ISLAMABAD: Former chairman Federal Board of Revenue (FBR) Dr Ather Maqsood said that in order to avoid further noncompliance, the government should not increase the customs duty. While talking to Customs Today, he said that there is a chance the government would go for increase in the tariffs for the customs items in the Budget 2013-14 as the incumbent governments always keep in mind the short term goals.
He said to bring sustainability and achieving long term goals, the government should stick to the existing structure of customs duty and should be focused more on its implementation and full compliance. He feared that any increase in tariffs would result in low investment in the market. He said that Pakistan could not impose regularity duty on Customs under WTO agreement because this practice was condemned by most of the countries under WTO agreement.
Dr Ather elaborated that Pakistan did not sign the agreement even then there was no need to levy the regulatory duty as the government already was getting huge revenues through Customs Department by imposing fair percentage up to 20 percent on import goods. He said customs duty on raw material resulted in low production.

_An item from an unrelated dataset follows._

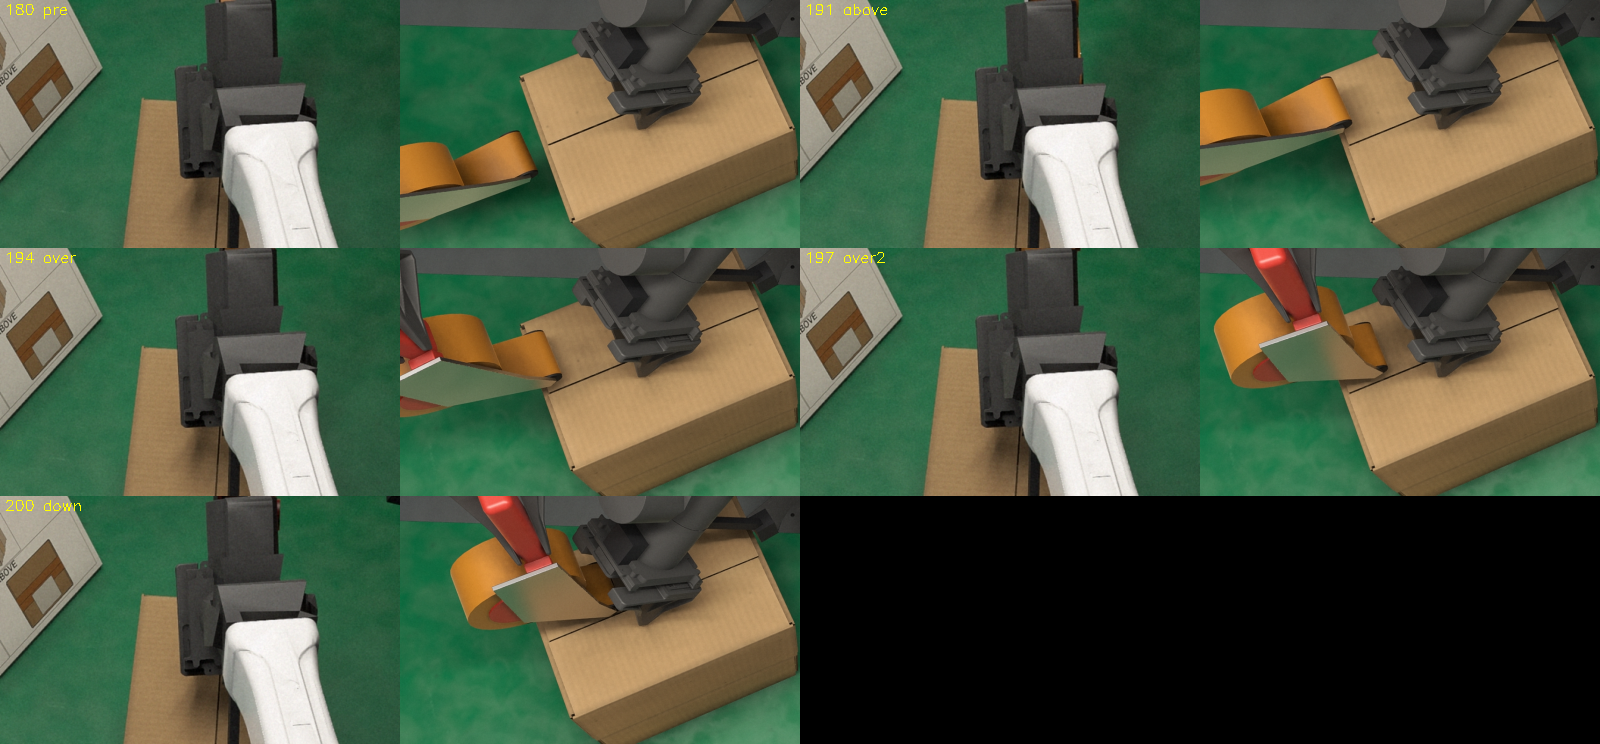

Dr Ather said in the past the highest customs tariff was 300 percent which was reduced gradually. “There is still a need of ‘tariff rationalisation’ which indicates more taxes on imports and exports of finished goods. Revenue collection on imports is no more a source of fund collection for the last 20 years in Pakistan and it is seen that high tariff rates result in damaging exports and are a barrier in promoting quality products in Pakistan. The reduction of taxes on imports could be an indirect source of promoting exports,” the former FBR chairman added.
He said the clearance system in Pakistan was weak and flawed. He stressed on the need of improving the functioning of departments concerned to eliminate these flaws. He said tax policy measures should be consistent envisaging long term goals and even short term policies should not be deviated from the key policies.